The charge-domain sampling technique studied here allows simple integration of both continuous-and discrete-time filtering functions into high-frequency signal sampling. Gated current integration results in a lowpass sin(x)/x(sinc(x)) response capable of performing built-in anti-aliasing filtering in baseband signal sampling. Weighted integration of several successive current samples can be further used to obtain an embedded discrete-time finite-impulse-response (FIR) filtering response, which can be used for internal anti-aliasing and image-rejection filtering in the downconversion of bandpass signals by subsampling. The detailed analysis of elementary charge-domain sampling circuits presented here shows that the use of integrated FIR filtering with subsampling allows acceptable noise figures to be achieved and can provide effective internal anti-aliasing rejection.
The new methods for increasing the selectivity of elementary charge-domain sampling circuits presented here enable the integration of advanced, digitally programmable FIR filtering functions into high-frequency signal sampling, thereby markedly relieving the requirements for additional anti-aliasing, image rejection and possibly even channel selection filters in a radio receiver.

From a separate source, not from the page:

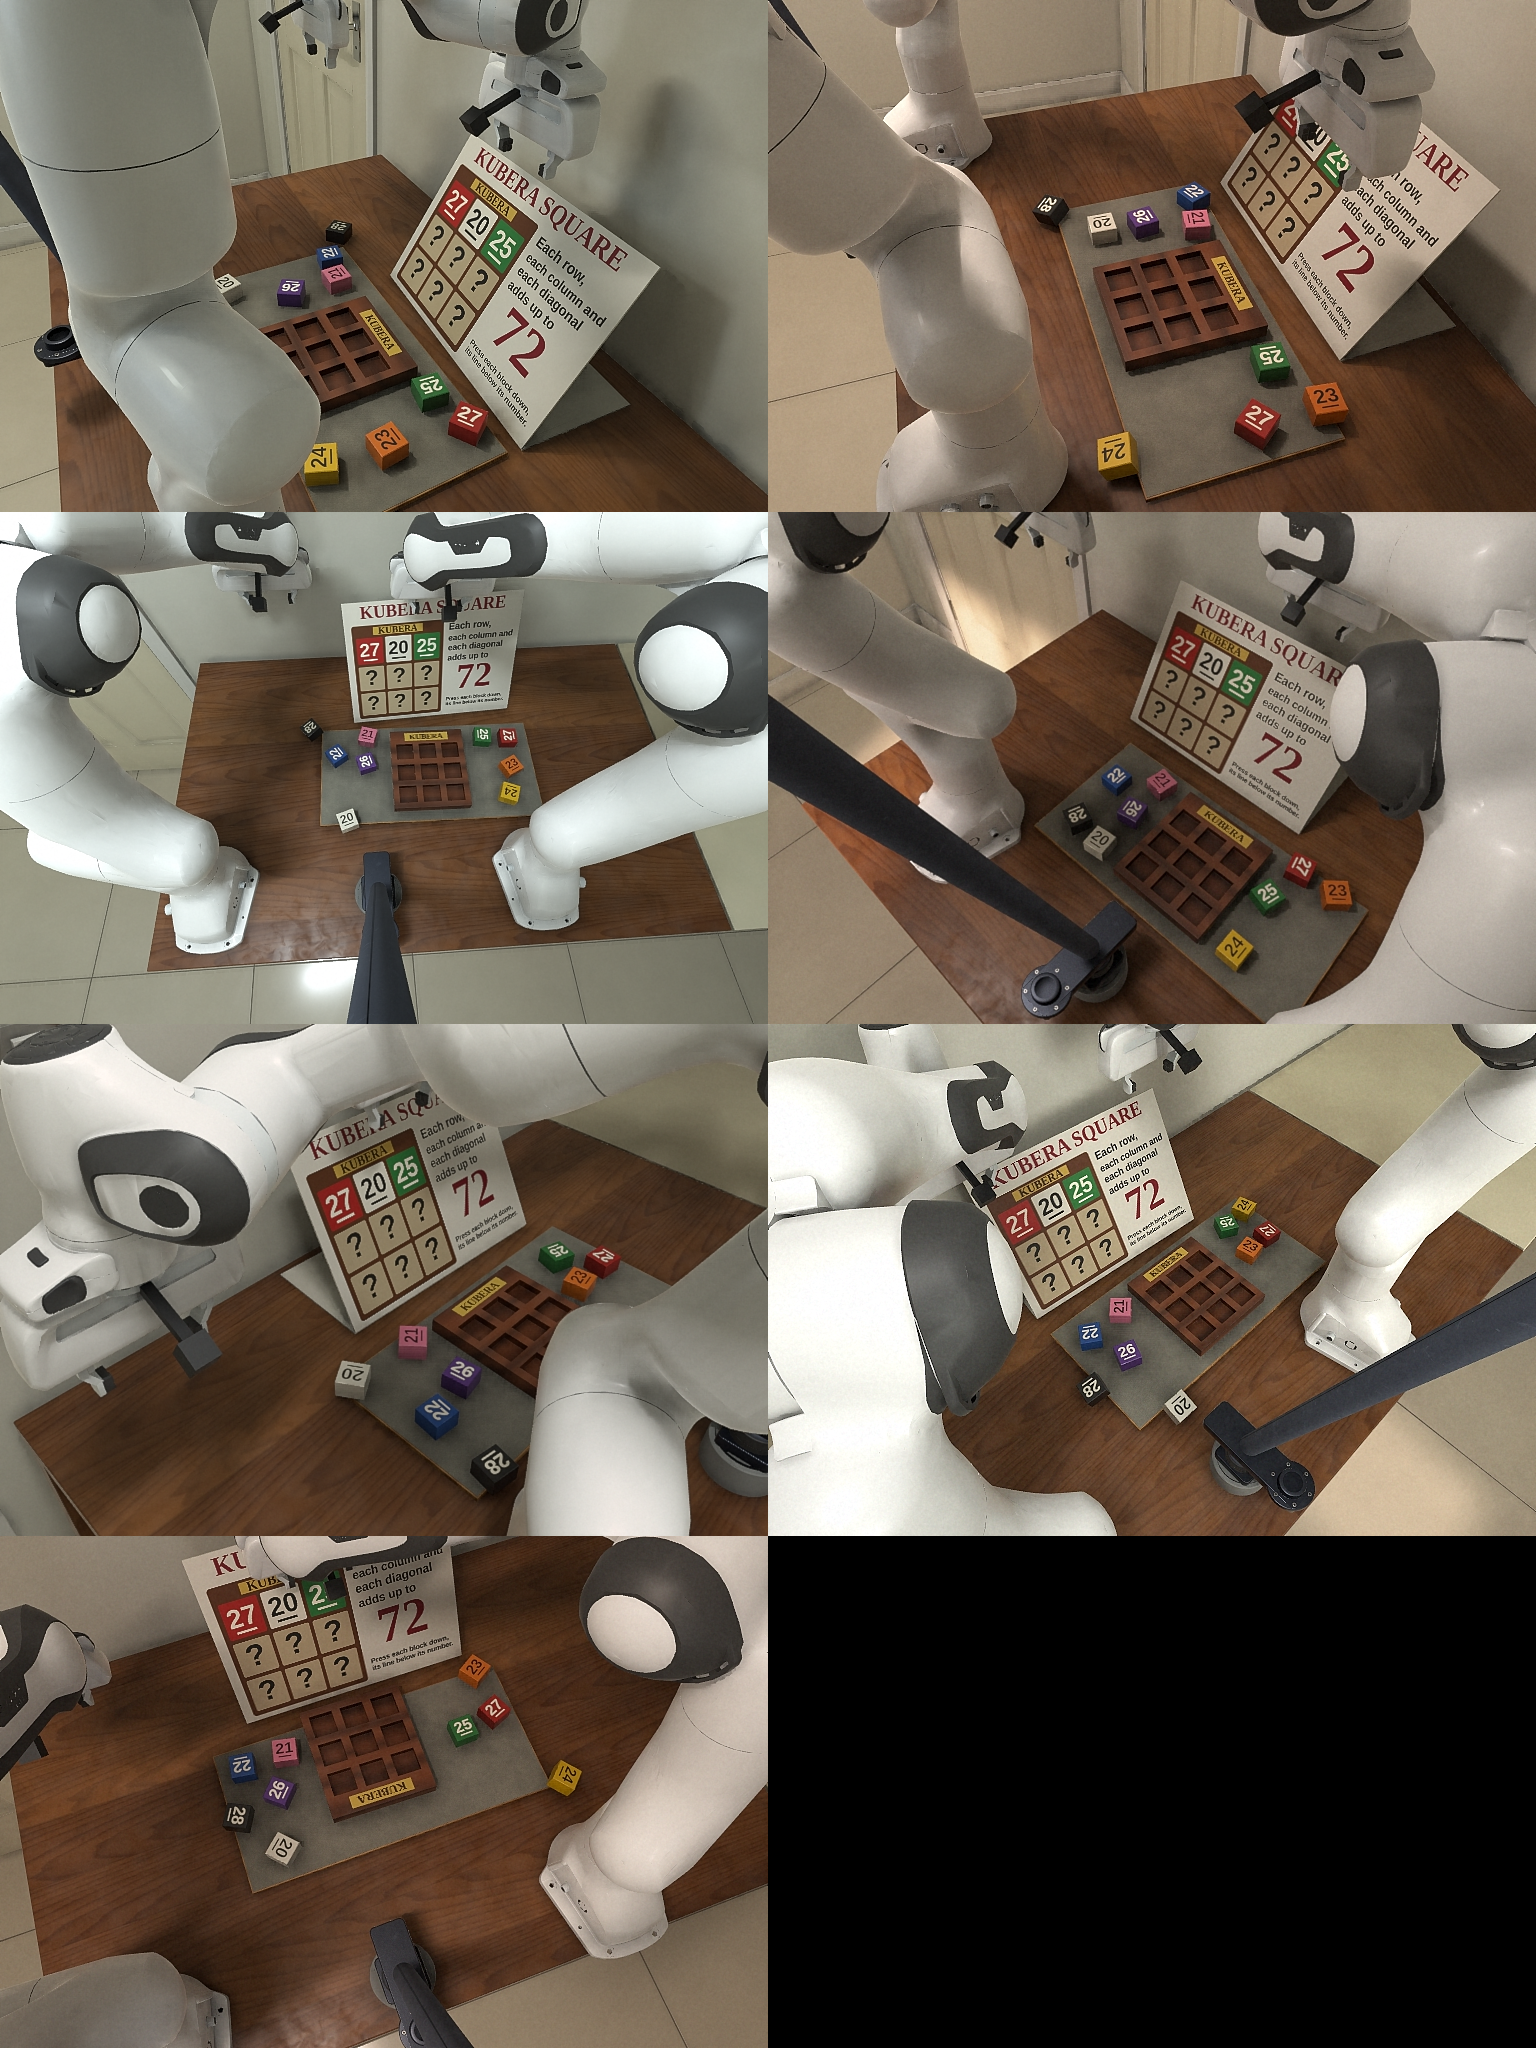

BiCMOS and CMOS IF sampler implementations are presented in order to demonstrate the feasibility of the charge-domain sampling technique for integrated anti-aliasing and image-rejection filtering in IF signal quadrature downconversion by subsampling. Circuit measurements show that this sampling technique for built-in filtering results in an accurate frequency response and allows the use of high subsampling ratios while still achieving a competitive dynamic range.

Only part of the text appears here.